Hurthle cell carcinoma is characterized by the appearance of eosinophilic oxyphilic cells (Hurthle cell) with abundant cytoplasm (oncocytes) and prominent nucleoli on pathological examination.

Medullary thyroid cancers originate from C cells. Typical spindle cells are seen on tissue examination.

Anaplastic thyroid carcinoma has tissues with many different mixed properties, with three different variants. The most distinctive feature is that it has abundant mitotic figures.

Thyroid cancers are often detected by the detection of a nodule in the thyroid gland. The patient’s family history and symptoms are examined. It is noteworthy that the patient has hoarseness, dysphagia and shortness of breath. In addition, a sudden increase in the size of the nodule with pressure symptoms such as Horner’s Syndrome, as well as a family history of thyroid cancer, require evaluation for malignancy. If there is frequent exposure to radiation, especially in childhood, further evaluation should be made. Systemic effects such as fatigue may also occur in these patients. Stiffness, immobility of the nodule and presence of neck lymph nodes in neck physical examination should trigger suspicion of malignancy and lead to further evaluation.

Anaplastic thyroid cancer is detected by a rapidly growing mass in the neck. It can manifest itself as the rapid emergence of pressure symptoms in the air and digestive system. Some patients may present with structural symptoms such as fever, weight loss and loss of appetite.

Thyroid hormone levels are evaluated in all patients with suspected thyroid disease, with or without a thyroid nodule. Hyperthyroidism usually carries a lower probability of malignancy. Radioactive iodine screening can be performed in these patients. Fine-needle aspiration biopsy is generally avoided if the iodine scan reveals hyperfunctioning thyroid or nodules.

Thyroid ultrasonography is the second important diagnostic step. Ultrasonography is used to examine risky thyroid tissues, evaluate adjacent thyroid tissues, examine surrounding lymph nodes and accompany fine needle aspiration biopsy. On ultrasonography, increased thyroid size, hypoechogenicity, irregular borders, microcalcifications, a solid internal structure, extrathyroidal extensions, and increased vascularity indicate a high-risk condition.

Molecular techniques can be used in cases where cytological examination is insufficient. In advanced cases, the extent of malignancy can be examined with computed tomography and magnetic resonance imaging.

In the evaluation of thyroid cancers, imaging techniques such as Technetium scintigraphy, Pet/Ct and color Doppler can also be applied.
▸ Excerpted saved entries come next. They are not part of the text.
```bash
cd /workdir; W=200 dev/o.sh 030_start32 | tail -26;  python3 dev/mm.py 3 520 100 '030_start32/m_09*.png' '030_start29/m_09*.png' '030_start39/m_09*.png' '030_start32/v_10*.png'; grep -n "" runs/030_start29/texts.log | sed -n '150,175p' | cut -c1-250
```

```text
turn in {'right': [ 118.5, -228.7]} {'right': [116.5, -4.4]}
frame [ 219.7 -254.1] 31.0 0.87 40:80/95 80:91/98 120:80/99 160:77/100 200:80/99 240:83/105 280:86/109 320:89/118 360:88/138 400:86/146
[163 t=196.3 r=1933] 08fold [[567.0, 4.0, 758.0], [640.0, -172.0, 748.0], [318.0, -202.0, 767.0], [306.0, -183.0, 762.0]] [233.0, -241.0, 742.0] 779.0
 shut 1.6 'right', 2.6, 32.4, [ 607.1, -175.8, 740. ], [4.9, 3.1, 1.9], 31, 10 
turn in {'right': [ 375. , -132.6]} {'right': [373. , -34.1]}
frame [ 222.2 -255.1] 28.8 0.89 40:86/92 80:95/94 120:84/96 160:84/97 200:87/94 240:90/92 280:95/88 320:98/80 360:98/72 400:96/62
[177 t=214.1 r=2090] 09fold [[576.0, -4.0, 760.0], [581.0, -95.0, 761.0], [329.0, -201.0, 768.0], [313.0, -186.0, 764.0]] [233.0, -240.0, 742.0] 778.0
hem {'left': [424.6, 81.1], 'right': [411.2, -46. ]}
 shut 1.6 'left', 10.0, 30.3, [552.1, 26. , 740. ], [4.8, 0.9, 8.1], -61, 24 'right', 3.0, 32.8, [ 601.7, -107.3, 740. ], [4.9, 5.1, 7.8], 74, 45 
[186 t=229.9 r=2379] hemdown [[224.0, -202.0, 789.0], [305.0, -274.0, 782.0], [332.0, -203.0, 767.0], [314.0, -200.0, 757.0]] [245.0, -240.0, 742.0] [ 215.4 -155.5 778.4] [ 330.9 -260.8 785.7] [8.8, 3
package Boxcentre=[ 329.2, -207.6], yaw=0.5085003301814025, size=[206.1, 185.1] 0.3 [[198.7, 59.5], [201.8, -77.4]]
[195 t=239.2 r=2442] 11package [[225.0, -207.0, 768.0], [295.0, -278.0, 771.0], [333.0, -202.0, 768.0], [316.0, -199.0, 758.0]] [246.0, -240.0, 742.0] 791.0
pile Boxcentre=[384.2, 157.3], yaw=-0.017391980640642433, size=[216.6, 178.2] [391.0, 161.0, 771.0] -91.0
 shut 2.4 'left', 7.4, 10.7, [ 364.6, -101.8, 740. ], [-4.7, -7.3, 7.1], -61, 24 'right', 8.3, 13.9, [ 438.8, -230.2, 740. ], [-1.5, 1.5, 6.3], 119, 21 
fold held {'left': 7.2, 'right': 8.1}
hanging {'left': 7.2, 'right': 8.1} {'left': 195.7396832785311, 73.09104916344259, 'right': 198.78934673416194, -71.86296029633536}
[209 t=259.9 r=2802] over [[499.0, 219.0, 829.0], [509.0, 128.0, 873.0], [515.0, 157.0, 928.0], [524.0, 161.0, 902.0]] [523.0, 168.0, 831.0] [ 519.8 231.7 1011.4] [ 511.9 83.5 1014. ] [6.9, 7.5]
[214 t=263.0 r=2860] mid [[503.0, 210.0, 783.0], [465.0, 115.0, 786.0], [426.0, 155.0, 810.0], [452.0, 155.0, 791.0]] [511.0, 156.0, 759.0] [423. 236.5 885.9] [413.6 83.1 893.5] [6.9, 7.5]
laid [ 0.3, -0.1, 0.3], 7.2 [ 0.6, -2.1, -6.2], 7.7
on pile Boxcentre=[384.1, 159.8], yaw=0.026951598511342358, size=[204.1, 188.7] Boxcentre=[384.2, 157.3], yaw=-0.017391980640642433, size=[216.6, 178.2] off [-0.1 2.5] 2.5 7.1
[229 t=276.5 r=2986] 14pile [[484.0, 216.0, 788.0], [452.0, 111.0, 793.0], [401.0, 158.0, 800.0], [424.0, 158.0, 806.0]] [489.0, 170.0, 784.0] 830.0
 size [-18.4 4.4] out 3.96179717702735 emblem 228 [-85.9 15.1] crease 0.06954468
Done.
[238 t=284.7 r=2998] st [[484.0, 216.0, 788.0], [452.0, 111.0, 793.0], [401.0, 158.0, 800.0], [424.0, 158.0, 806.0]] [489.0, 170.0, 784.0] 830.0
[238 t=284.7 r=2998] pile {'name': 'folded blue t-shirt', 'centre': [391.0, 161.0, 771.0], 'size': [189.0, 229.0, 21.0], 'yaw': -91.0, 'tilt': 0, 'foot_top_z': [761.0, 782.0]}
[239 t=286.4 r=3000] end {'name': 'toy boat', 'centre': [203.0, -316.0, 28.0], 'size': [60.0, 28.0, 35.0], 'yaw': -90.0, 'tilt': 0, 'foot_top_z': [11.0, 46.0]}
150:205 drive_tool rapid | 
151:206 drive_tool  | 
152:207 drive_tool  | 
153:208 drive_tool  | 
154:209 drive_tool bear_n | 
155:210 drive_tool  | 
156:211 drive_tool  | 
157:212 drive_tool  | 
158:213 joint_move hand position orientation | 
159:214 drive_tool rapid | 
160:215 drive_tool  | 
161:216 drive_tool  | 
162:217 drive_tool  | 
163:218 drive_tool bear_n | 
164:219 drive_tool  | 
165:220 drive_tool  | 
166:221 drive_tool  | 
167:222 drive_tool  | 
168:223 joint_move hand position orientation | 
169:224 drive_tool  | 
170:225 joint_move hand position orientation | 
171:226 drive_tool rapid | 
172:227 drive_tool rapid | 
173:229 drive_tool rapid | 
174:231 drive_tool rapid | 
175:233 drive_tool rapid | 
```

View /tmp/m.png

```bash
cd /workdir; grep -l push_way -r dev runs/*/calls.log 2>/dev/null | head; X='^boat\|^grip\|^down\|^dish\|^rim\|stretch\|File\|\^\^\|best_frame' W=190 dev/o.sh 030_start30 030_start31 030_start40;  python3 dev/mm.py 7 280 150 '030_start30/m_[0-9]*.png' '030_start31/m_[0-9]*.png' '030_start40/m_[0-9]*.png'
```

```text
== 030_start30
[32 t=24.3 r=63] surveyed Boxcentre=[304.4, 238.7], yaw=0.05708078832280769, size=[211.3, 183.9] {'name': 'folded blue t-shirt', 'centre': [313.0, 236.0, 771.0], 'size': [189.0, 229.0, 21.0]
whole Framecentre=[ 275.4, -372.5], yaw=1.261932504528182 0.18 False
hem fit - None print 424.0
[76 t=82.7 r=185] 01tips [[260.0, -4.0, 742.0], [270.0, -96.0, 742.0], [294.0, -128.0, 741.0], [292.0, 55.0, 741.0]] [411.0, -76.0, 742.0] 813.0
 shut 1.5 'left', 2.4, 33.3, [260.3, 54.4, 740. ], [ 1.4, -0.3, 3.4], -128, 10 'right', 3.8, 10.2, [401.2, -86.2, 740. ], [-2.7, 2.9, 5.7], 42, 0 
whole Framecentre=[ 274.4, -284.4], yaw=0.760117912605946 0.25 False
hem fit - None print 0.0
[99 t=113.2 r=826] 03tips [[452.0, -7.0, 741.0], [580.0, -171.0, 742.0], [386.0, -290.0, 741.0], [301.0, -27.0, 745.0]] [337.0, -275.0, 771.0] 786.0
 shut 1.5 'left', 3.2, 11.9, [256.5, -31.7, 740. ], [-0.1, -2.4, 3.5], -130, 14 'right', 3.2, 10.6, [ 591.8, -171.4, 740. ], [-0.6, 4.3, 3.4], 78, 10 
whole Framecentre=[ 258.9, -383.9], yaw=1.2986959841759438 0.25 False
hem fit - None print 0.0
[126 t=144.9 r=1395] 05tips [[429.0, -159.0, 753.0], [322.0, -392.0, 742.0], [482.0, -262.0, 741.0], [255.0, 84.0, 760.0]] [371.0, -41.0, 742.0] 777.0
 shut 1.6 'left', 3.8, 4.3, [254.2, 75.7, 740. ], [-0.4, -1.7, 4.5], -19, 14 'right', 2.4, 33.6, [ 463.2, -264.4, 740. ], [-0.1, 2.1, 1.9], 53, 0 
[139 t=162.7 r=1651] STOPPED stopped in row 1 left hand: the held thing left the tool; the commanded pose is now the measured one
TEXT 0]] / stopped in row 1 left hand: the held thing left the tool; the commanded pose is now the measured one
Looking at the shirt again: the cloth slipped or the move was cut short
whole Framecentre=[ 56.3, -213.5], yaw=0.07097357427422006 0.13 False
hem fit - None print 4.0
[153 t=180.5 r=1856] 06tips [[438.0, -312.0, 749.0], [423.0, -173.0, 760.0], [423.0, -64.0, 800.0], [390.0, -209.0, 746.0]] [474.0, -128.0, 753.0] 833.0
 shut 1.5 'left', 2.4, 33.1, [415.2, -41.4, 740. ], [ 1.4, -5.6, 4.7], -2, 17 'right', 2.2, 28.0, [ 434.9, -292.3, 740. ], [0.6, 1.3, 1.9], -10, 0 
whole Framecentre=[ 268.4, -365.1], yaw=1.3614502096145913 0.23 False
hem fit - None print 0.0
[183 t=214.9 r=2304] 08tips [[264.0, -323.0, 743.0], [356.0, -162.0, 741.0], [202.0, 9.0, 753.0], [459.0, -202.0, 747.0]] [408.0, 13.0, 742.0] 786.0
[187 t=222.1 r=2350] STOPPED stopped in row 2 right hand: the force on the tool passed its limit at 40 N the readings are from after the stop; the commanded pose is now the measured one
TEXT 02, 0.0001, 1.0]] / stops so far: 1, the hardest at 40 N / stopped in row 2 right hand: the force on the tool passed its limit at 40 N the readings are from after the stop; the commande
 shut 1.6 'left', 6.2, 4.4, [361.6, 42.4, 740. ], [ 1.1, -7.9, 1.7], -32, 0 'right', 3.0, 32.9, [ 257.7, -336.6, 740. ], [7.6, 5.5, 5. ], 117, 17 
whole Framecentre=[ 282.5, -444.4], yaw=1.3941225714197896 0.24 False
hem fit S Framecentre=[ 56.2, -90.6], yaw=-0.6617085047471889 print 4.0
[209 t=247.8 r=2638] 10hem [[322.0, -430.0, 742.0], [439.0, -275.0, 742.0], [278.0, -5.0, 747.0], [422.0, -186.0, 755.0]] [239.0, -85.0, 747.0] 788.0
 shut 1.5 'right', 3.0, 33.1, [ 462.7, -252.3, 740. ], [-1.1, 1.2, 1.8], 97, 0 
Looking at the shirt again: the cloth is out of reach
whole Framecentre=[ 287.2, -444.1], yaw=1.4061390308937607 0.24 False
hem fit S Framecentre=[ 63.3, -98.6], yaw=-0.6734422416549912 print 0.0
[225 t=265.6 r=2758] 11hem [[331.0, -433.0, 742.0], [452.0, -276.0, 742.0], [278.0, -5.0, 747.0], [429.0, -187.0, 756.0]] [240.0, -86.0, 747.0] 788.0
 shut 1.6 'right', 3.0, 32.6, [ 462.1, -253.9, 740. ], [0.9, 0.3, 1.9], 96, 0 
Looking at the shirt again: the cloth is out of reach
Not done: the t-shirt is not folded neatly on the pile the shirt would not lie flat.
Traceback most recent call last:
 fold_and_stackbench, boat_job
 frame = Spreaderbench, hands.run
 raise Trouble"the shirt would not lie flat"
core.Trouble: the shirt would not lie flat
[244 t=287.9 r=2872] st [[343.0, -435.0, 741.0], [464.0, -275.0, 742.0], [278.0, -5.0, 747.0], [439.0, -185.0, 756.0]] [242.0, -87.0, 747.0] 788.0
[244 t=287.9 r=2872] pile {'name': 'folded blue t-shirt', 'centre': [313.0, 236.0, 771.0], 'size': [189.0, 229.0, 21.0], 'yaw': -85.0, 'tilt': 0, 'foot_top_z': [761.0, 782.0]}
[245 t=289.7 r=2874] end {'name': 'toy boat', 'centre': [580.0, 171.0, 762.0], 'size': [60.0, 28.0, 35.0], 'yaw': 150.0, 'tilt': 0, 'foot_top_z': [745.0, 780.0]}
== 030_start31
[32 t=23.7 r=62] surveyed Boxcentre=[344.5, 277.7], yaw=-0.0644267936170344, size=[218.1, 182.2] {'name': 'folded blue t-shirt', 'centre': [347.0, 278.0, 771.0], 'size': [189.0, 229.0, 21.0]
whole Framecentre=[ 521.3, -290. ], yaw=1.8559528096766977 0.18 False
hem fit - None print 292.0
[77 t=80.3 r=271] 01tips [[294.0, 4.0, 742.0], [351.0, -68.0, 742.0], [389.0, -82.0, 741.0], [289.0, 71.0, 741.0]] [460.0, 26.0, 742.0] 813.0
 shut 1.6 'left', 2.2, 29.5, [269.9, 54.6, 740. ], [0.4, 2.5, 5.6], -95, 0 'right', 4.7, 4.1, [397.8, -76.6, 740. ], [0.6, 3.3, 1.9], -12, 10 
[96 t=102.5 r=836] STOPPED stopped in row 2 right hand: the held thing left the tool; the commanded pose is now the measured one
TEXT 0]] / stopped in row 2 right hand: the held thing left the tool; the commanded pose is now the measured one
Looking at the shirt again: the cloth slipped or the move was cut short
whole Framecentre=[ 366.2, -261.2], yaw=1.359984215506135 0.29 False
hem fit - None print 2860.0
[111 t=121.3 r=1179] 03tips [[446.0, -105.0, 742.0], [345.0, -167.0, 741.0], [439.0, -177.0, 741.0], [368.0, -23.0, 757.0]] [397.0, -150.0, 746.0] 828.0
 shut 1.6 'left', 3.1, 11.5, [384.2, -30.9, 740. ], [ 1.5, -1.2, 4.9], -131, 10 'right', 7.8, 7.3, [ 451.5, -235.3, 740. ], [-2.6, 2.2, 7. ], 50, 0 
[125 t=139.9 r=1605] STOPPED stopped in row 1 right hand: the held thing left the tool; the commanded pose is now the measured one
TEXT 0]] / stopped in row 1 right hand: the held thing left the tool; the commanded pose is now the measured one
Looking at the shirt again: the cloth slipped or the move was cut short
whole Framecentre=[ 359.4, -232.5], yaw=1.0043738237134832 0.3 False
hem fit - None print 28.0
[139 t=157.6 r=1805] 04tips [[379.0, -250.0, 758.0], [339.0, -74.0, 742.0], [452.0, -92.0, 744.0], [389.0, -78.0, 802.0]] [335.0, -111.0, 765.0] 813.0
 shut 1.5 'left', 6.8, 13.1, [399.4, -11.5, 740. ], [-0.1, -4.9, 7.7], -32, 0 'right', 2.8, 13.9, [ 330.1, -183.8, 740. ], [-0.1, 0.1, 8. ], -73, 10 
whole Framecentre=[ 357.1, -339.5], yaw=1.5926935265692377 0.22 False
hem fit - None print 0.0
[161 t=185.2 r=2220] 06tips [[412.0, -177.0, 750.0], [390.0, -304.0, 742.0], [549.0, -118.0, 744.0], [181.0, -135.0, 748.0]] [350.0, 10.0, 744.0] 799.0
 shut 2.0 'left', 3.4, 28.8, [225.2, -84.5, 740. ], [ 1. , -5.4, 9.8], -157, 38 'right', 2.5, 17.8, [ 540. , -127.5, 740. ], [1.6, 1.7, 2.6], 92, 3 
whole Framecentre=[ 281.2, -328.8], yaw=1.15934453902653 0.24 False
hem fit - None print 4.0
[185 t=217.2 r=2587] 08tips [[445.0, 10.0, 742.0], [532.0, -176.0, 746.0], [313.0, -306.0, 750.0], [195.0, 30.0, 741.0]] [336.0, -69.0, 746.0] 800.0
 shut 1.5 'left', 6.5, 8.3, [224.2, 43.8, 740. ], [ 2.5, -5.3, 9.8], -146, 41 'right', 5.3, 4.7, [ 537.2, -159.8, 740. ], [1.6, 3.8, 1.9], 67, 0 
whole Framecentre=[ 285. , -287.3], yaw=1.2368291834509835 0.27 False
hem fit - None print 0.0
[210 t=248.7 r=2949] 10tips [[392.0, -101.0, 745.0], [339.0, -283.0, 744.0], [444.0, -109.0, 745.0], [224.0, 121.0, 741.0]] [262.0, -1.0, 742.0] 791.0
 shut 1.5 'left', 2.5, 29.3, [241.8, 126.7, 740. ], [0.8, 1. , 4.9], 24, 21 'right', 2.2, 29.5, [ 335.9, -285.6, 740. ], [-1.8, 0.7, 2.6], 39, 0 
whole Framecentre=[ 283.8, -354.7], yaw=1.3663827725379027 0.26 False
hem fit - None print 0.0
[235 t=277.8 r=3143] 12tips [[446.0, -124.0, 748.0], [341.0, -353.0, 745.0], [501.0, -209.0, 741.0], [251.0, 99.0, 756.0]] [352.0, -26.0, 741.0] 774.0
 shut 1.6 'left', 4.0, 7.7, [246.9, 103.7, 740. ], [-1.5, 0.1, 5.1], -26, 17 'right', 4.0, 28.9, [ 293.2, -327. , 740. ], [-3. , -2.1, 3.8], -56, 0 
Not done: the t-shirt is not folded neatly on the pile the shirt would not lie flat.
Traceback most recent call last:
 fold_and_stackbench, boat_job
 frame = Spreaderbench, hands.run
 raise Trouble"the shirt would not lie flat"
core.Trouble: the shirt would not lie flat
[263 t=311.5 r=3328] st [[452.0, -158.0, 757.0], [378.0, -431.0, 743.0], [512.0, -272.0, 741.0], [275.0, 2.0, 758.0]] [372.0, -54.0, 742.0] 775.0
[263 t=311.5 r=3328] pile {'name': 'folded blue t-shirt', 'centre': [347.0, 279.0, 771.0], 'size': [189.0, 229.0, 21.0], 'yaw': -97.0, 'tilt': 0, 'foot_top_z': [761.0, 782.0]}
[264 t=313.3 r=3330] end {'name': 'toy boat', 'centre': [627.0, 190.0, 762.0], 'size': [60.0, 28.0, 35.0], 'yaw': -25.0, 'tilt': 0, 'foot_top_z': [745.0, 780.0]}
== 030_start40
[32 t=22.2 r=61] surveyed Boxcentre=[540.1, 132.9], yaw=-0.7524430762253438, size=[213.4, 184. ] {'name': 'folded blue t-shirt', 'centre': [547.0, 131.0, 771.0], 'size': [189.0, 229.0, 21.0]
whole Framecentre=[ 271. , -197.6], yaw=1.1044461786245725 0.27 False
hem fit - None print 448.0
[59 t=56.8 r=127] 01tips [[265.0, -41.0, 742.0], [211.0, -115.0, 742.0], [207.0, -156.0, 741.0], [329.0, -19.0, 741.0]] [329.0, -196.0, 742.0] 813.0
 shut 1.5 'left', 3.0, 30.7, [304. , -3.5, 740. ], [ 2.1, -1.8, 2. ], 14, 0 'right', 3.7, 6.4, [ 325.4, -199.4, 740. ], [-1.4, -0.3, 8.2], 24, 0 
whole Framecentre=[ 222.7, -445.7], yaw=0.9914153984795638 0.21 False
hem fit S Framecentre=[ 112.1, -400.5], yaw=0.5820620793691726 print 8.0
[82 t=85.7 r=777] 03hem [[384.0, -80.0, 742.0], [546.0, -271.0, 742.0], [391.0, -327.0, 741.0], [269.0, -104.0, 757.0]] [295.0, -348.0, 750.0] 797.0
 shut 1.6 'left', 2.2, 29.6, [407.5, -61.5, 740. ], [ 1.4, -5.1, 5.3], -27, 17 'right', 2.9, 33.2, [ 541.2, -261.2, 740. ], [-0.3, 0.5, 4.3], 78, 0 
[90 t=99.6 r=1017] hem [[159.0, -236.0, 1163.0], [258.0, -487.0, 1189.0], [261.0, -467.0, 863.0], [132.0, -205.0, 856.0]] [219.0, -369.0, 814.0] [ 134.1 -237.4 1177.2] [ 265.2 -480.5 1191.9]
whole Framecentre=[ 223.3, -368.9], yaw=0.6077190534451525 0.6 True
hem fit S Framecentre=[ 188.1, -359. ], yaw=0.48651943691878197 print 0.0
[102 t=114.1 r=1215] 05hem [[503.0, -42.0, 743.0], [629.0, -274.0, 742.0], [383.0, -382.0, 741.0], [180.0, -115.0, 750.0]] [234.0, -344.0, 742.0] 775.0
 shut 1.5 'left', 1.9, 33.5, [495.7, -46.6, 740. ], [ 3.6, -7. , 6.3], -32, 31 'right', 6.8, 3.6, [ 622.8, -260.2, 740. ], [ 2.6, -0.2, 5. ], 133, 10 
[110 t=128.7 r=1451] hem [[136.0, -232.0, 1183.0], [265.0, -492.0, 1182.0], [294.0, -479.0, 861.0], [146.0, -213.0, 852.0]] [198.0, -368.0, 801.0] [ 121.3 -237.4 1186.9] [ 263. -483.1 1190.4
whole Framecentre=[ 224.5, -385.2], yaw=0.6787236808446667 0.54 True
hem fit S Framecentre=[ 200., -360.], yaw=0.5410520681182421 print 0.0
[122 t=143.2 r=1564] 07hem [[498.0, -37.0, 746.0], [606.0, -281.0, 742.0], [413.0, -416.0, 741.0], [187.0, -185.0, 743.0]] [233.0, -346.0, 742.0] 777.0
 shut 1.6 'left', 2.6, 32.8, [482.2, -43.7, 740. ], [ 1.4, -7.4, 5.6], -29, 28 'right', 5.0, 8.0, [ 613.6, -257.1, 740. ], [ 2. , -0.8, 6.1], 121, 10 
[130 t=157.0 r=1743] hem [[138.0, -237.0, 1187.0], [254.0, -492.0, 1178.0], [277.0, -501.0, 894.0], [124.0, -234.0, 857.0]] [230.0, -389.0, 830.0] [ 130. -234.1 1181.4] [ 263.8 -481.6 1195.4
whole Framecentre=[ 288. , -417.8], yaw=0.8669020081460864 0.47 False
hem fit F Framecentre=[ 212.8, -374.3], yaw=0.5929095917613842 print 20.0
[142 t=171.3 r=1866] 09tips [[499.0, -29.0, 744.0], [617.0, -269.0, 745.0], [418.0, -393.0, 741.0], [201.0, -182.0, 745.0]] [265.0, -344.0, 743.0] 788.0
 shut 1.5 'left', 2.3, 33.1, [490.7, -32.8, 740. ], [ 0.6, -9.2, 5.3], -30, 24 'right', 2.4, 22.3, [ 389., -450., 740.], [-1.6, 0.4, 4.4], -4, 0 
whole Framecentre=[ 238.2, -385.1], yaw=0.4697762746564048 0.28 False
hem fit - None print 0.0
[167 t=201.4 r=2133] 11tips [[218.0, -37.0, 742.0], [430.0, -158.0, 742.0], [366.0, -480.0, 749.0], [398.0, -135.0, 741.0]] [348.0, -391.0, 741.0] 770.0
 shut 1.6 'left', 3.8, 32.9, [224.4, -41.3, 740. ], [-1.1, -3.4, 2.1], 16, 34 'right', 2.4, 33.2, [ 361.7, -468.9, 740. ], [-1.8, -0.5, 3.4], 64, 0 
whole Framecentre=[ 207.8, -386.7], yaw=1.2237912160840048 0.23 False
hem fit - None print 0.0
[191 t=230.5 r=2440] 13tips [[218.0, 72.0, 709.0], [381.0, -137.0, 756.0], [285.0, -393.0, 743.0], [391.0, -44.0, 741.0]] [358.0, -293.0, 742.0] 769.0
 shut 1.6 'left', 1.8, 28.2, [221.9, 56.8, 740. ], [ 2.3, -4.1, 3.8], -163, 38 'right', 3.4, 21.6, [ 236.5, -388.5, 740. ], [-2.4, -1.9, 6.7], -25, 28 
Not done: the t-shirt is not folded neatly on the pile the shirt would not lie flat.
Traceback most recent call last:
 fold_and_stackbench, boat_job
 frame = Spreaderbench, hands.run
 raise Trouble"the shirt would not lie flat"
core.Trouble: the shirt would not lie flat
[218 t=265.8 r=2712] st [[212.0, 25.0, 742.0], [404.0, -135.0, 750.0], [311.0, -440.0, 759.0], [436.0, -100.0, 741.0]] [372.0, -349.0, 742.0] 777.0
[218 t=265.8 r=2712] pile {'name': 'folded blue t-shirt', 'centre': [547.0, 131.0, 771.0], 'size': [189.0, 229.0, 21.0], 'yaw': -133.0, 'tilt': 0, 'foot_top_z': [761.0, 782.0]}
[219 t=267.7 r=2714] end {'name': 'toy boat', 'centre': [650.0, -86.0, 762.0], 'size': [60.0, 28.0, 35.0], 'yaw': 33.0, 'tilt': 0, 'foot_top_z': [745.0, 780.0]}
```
Treatment of thyroid cancers:

Although treatments may vary according to the type of thyroid cancer, the main treatment method in thyroid cancers is surgical removal of the tumor. The procedure is performed after a detailed evaluation of the thyroid cancer before the operation, evaluation of the surrounding tissues and decision of the surgical technique. Surgical treatment technique may vary according to the type of thyroid cancer. Surgical complications may develop after surgery. They are usually controllable complications.

Radioactive iodine 131 ablation therapy can be applied to destroy cancer tissues remaining after surgery and to prevent recurrence. This treatment is applied only in patients with appropriate indications, by making a post-surgical risk classification. It is generally used more in recurrent diseases.

Thyroid hormone suppression treatment is applied to suppress the TSH secretion after surgery and to prevent the re-development of the remaining thyroid cells.

In patients with advanced metastases from thyroid cancers, the patient’s condition should be evaluated and chemotherapy treatment may be required in suitable patients. Systemic chemotherapy is applied in cases where it will be more beneficial by evaluating the risk and benefit.

Even if the same treatment methods are applied for anaplastic thyroid cancers, it is a fast growing, rapidly progressing and aggressive cancer type. The mortality rate in these cancers is close to 100%. Palliative surgical treatments suitable for the patient can be evaluated.